Brother Barnaby had walked the three hundred miles to the Citadel of the Voice, where the select few priests admitted into the Arcanum lived and worked. He had arrived at the gates barefoot and in rags, half-starved, thin and weary, but joyful. He had said simply he was here on orders from Saint Castigan to serve a man whose name he did not know. The young monk then provided them with the description of the man in his vision.
The Provost of the Arcanum had immediately recognized Father Jacob Northrup and summoned him at once. When Father Jacob had entered the office, Brother Barnaby smiled in recognition, though they had never before met.
“Saint Castigan sent me to serve you, Father.
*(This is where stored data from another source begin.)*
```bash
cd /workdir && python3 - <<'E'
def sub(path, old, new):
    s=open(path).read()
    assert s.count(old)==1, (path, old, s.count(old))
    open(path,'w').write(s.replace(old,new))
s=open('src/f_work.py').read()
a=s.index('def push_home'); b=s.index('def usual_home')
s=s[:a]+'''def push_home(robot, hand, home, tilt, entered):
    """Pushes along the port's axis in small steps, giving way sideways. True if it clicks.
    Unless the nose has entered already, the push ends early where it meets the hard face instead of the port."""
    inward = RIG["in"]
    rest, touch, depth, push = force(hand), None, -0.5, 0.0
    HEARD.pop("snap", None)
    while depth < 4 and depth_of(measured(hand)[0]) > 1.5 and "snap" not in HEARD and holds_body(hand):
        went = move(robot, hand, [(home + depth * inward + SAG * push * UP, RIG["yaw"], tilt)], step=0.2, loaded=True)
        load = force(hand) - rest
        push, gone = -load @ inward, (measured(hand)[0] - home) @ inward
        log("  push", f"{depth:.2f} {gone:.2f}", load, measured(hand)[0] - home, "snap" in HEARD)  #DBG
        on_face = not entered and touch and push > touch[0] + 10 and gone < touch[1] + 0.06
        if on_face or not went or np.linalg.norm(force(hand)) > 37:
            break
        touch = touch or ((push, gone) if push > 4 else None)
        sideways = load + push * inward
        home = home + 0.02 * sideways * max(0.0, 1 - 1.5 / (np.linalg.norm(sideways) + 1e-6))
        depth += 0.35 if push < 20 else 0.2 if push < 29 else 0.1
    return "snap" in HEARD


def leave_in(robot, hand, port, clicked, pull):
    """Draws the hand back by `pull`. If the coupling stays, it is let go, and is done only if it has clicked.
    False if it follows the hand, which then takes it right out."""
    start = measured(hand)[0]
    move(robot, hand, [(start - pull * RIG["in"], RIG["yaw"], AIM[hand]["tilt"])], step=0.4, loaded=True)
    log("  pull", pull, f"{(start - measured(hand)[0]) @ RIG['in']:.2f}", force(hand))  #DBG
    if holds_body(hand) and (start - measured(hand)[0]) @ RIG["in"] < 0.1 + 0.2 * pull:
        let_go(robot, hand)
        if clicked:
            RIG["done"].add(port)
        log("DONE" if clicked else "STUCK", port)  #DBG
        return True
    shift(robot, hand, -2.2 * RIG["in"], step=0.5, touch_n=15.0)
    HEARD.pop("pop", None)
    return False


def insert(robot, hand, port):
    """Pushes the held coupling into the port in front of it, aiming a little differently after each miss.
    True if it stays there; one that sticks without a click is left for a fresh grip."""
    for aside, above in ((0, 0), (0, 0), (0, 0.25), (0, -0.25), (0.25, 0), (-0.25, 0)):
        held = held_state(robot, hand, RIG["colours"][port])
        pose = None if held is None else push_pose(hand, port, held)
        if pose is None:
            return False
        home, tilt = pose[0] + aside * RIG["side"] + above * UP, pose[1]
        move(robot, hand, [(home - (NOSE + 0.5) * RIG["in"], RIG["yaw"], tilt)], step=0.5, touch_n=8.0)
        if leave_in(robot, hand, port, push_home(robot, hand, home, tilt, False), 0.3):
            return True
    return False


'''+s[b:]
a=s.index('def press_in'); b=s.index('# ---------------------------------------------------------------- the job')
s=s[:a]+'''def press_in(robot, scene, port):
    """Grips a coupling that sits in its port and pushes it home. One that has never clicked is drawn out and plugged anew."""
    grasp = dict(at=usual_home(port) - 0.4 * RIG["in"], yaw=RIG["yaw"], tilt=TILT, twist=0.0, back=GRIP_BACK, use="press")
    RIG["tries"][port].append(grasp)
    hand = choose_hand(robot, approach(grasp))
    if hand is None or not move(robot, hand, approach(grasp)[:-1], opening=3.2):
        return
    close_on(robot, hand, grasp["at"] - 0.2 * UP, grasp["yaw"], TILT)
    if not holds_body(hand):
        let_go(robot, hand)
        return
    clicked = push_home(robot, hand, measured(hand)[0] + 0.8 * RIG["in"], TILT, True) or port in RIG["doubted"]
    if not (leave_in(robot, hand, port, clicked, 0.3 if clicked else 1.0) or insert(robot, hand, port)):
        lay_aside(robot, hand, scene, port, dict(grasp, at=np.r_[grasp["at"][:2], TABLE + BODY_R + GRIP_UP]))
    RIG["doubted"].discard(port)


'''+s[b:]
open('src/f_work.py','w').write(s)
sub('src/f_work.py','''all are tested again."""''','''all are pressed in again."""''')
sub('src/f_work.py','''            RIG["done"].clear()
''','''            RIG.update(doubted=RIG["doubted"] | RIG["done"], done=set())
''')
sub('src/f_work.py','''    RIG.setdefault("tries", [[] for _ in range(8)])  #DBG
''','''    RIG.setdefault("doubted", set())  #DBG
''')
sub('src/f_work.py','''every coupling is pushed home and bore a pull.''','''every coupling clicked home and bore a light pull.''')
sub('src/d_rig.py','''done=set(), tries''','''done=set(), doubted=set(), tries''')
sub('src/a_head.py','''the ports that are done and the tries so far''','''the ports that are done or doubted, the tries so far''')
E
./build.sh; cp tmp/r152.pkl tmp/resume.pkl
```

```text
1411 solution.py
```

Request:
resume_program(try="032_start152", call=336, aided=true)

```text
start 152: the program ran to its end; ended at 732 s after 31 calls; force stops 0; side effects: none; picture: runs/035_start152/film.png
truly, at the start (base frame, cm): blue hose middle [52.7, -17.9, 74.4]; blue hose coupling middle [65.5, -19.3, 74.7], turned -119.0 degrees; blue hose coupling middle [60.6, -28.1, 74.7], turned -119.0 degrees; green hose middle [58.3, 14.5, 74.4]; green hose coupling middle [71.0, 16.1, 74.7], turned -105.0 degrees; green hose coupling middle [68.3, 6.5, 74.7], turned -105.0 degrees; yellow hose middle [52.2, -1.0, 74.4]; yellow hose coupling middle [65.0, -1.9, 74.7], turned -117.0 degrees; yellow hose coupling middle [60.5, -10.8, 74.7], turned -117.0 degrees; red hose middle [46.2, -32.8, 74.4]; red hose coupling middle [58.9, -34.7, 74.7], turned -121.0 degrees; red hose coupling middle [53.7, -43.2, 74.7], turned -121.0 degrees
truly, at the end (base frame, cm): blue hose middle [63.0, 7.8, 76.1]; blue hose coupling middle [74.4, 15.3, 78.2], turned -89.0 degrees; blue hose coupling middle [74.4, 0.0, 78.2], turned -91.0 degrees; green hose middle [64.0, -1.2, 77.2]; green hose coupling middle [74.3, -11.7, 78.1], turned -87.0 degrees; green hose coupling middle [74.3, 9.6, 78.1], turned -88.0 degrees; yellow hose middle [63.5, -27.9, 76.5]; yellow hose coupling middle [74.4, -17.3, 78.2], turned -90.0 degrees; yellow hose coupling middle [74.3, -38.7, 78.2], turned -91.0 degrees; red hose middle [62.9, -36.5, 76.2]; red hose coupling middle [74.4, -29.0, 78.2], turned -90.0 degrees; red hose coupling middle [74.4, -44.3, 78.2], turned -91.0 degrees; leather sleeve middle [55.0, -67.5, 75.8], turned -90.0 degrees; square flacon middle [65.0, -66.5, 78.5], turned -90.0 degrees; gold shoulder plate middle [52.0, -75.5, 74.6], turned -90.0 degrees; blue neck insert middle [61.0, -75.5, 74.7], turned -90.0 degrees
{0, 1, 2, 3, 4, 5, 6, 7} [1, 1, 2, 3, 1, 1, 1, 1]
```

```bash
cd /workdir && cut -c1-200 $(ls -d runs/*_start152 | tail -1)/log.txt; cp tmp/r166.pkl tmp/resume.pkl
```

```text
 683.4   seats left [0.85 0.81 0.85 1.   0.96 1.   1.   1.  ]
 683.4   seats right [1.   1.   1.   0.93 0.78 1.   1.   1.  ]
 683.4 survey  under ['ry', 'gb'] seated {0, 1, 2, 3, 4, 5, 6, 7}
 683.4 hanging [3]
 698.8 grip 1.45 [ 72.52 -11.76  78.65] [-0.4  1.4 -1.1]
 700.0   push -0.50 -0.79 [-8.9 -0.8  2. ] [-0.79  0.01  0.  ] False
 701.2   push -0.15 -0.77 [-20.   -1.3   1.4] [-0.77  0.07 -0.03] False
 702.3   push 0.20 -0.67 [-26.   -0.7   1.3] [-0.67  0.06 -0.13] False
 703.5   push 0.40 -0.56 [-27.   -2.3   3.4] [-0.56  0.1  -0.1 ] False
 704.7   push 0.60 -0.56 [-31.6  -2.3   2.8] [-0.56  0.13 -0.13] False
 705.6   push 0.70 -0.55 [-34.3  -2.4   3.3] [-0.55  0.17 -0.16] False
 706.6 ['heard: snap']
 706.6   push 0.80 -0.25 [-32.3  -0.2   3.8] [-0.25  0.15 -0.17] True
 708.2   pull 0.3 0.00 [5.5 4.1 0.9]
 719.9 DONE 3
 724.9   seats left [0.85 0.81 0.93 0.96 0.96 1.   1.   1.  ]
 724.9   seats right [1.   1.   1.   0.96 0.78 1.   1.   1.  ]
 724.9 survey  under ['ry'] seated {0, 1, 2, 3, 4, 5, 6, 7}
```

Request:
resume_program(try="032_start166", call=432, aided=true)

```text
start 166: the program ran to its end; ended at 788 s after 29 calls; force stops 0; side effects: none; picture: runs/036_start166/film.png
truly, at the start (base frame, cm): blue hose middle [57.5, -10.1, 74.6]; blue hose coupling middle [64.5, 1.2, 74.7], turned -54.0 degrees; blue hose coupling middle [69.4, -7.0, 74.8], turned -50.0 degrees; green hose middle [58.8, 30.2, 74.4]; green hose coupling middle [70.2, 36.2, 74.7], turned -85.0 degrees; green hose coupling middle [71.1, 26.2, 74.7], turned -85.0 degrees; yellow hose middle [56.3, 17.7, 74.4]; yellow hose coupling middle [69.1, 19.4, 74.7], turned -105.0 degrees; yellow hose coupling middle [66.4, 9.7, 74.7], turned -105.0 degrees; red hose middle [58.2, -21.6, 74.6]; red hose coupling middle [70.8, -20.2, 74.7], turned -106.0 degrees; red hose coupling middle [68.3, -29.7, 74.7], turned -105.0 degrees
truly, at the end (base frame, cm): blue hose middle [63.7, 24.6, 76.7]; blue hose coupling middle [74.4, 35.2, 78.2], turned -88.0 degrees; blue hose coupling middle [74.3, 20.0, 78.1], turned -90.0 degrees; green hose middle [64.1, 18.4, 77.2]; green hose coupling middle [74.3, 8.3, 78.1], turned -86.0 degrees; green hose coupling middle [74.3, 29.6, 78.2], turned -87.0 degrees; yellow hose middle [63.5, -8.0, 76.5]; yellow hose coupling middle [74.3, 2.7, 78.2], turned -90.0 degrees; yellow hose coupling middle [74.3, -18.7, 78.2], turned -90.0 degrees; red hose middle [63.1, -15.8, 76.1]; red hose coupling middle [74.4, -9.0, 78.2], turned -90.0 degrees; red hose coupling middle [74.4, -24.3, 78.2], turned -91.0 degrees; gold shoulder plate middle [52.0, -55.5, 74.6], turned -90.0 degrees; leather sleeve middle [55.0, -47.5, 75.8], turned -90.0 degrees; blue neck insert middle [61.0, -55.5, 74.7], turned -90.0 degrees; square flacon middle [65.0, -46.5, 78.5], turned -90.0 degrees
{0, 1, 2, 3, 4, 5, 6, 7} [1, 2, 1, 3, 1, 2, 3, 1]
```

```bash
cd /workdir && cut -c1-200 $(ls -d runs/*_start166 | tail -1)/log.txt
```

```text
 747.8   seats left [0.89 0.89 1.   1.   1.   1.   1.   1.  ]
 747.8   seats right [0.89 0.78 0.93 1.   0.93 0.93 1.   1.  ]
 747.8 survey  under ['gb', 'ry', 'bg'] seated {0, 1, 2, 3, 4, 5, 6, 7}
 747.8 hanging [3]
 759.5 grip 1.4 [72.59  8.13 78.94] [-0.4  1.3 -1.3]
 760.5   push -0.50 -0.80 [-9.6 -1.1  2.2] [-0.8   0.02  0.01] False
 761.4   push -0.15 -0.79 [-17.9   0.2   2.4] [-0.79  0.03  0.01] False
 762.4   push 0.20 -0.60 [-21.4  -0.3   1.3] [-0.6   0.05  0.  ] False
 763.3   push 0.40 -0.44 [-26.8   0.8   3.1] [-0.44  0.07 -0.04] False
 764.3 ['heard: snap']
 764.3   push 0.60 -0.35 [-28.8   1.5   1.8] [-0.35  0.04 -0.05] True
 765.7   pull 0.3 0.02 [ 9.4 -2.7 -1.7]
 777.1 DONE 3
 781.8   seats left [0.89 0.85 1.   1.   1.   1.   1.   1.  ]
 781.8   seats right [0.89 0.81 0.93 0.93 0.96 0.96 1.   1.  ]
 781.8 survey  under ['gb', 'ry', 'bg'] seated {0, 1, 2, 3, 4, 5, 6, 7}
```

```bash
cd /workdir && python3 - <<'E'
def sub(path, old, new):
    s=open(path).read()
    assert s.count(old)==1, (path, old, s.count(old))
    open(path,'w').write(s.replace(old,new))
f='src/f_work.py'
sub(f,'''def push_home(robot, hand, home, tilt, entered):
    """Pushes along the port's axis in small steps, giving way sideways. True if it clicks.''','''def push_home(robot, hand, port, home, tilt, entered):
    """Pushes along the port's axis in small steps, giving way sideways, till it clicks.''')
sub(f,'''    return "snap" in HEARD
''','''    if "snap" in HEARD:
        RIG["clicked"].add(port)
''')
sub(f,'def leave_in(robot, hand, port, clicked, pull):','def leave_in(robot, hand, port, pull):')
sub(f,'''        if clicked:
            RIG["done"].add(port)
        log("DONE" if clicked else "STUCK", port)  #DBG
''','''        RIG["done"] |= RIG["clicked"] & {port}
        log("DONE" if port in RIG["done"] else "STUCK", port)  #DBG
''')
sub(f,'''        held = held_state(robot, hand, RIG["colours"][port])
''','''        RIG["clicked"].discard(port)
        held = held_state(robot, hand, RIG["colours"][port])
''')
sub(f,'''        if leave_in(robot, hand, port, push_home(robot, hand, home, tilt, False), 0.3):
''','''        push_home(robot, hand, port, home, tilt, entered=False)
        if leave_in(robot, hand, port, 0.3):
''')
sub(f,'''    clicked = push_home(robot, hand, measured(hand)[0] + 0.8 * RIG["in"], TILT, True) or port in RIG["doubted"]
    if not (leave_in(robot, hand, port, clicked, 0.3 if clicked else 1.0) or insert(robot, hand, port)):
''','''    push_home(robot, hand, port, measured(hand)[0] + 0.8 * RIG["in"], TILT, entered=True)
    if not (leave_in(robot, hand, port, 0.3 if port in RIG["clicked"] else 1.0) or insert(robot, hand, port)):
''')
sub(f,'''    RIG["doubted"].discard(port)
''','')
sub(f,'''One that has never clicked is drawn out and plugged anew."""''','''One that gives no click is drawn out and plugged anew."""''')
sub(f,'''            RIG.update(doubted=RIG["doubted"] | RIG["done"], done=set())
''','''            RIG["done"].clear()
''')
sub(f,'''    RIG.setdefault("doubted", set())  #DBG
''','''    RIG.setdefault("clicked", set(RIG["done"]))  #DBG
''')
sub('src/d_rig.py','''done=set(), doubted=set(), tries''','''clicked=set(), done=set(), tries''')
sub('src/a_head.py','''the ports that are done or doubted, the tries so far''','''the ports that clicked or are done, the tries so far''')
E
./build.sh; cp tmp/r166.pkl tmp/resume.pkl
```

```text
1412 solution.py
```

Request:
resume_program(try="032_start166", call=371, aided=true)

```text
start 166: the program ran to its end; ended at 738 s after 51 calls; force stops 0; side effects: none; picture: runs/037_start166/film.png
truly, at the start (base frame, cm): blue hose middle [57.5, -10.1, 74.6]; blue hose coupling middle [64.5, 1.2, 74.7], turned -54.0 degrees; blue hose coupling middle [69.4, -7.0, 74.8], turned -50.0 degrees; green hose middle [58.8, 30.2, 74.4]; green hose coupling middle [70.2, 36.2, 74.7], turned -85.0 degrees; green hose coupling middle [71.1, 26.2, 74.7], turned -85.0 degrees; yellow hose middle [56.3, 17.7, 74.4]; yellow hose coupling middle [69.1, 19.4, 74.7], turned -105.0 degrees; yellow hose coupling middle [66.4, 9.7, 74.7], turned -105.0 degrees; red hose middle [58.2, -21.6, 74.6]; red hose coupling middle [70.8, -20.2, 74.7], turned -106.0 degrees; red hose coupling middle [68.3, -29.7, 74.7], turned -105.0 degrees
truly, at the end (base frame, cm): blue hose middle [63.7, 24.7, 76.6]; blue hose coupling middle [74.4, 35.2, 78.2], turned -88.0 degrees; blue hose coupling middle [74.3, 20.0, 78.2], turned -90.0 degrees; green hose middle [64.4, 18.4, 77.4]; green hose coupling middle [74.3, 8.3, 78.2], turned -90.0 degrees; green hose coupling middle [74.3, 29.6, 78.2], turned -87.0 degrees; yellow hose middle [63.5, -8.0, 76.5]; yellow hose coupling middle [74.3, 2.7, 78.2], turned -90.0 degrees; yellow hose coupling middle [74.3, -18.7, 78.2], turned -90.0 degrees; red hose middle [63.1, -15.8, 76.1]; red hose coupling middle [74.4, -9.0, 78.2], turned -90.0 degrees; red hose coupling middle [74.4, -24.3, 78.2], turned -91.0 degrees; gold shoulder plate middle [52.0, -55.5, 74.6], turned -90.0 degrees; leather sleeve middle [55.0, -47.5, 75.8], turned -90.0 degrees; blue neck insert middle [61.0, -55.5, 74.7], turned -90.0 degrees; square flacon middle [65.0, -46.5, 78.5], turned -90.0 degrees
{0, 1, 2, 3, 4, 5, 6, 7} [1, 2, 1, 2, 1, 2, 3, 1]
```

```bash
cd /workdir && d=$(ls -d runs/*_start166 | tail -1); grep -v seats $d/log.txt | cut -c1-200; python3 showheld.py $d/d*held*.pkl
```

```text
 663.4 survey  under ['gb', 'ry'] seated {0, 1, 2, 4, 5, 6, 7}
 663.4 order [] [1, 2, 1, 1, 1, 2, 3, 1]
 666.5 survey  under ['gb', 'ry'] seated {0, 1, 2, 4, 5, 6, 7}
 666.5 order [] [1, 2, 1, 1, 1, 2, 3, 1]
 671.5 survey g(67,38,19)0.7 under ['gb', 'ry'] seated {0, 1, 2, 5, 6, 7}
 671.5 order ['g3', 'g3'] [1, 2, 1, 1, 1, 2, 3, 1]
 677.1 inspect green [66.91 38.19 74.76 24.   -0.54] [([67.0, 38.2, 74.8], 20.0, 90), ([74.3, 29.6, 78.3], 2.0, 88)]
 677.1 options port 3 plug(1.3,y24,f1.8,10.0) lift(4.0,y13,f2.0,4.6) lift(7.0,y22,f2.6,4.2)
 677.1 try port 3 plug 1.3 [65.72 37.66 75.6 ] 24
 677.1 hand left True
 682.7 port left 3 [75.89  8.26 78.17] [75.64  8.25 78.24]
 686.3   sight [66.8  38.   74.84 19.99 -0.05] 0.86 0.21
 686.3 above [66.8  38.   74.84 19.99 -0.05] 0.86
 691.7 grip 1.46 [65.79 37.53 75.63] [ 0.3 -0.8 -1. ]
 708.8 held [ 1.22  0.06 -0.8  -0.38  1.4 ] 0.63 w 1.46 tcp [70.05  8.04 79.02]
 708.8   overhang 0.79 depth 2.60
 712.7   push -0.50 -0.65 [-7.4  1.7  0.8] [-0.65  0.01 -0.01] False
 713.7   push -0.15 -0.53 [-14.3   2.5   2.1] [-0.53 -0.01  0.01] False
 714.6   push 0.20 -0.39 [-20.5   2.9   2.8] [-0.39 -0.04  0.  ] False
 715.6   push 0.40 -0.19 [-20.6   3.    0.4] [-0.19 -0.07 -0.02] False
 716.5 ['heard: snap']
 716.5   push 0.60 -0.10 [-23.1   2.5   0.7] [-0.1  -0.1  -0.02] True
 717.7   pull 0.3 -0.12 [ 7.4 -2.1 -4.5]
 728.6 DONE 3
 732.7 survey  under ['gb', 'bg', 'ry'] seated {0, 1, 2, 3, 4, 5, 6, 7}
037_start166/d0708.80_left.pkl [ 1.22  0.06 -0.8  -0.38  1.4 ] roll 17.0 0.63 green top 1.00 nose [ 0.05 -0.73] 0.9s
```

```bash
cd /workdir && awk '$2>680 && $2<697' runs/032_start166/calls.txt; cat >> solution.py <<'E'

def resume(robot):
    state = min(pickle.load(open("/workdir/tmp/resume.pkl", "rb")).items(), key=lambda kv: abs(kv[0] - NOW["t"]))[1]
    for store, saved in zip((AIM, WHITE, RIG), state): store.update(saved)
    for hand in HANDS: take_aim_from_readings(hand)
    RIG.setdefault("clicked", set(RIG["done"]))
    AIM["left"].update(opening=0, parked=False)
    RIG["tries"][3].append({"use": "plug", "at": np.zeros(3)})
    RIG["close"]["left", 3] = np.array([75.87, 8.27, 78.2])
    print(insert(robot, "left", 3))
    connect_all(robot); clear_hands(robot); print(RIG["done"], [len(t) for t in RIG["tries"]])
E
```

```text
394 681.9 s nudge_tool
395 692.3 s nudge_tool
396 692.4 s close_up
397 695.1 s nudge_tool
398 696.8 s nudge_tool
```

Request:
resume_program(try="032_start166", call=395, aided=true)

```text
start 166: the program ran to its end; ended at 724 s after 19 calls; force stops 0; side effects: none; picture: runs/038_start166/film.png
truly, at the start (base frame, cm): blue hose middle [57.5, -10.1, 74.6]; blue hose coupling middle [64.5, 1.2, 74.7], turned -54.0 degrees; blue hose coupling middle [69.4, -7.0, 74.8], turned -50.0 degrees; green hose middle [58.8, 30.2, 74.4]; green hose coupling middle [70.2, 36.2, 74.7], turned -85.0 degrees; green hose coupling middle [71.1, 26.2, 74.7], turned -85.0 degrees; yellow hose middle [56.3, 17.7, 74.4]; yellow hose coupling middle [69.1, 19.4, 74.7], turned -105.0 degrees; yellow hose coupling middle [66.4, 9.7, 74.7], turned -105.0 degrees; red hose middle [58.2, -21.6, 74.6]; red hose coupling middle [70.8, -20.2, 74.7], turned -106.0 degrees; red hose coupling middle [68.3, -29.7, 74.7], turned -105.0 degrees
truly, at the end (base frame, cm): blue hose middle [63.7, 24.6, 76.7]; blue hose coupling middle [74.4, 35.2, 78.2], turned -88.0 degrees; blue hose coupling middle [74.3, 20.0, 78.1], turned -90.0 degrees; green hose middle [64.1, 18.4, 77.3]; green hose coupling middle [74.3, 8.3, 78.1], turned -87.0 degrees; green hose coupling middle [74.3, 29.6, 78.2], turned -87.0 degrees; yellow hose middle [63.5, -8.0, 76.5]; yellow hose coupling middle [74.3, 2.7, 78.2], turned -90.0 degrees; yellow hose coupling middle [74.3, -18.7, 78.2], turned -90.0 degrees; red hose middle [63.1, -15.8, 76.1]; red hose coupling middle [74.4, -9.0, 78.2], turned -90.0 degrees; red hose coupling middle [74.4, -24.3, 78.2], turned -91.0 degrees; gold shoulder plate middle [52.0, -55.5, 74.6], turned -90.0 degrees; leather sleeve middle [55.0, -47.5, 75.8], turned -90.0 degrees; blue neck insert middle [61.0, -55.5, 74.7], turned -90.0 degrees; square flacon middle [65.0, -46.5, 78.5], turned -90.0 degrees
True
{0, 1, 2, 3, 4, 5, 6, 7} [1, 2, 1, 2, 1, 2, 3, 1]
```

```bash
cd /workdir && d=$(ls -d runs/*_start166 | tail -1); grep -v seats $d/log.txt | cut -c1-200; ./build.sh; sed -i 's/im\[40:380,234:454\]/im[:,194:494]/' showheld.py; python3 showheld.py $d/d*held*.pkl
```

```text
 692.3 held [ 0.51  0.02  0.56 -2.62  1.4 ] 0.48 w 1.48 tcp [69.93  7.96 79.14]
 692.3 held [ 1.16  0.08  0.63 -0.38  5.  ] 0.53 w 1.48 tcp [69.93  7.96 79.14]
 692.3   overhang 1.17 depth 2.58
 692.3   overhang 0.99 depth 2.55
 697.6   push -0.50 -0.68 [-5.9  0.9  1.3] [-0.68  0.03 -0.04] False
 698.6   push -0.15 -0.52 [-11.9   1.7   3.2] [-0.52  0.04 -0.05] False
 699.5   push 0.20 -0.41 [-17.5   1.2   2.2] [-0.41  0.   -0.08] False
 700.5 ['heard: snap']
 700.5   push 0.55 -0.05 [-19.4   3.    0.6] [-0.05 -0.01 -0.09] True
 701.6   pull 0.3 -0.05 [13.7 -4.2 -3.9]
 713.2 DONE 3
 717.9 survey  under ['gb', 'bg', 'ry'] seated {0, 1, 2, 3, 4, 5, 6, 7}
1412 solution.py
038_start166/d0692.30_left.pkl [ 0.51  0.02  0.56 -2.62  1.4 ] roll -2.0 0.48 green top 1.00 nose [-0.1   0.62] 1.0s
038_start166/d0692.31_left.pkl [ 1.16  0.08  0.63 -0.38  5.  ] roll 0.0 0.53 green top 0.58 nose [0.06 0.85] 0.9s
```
He said you needed me.”
“Why would the saint say that?” Father Jacob had asked, regarding the young man with interest.
“I have no idea, Father,” Brother Barnaby had replied humbly. “All I know is that I am here and I will serve you and the saint most faithfully.”
The Provost had been dubious about accepting this obviously cloistered and naive young man into the Arcanum and would have sent the young monk back to his abbey, but Father Jacob had found Brother Barnaby “fascinating” and insisted on keeping him, much to the dismay of Sir Ander.
“I need a scribe, after all,” Father Jacob had argued. “This Barnaby is a true innocent.”
“He is, indeed,” Sir Ander had said sternly. “You cannot take on this young man because you want to study his brain, Jacob. Such an innocent young person should not be exposed to the evil you and I see on a daily basis.”